Assisting an F1 team … from a distance

© Mercedes

© Mercedes


In order to reach such a high level of sophistication in terms of strategy, engineers in the ops room need to follow a meticulously laid out plan.

On Friday night, they start analysing all the relevant free practice data, using advanced and bespoke software that has been designed by mathematicians specialising in probability. Taking into account lap times, tyre wear, pit stop time, and time from pit entry to pit exit, they come up with the optimum number of pit stops for the race… if there was no traffic: this first simulation yields an ideal but theoretical proposal.

Saturday’s qualifying times add new factors to the equation, with engineers deducing their rivals’ average speed and trying to find when they will stop. On Sunday, they are adjusting their simulations in real time, lap by lap, depending on race events, traffic, tyre wear, track conditions, etc.

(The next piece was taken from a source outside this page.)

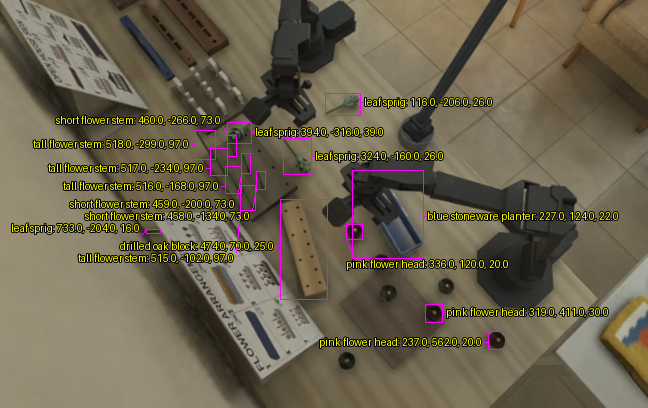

The rationale behind the process is to objectivise decision-making instead of relying solely on intuition and rough calculations. Now, that’s theory. Reality shows that data are not always sufficient to make the right call, as highlighted by Lewis Hamilton’s unnecessary pit stop under the Safety Car at Monaco last year, which cost the future triple world champion a sure win.

“We believed we could make a free stop to cover risk of cars behind on Super Soft [tyres],” Mercedes motorsport boss Toto Wolff explained in the aftermath of the blunder. “Unfortunately our data was wrong.

“You need the right balance between data and gut feeling. Our tools told us we had the gap but they were wrong.

“Under the Safety Car you need 12 seconds gap to maintain position. Our system showed us that we had that gap.”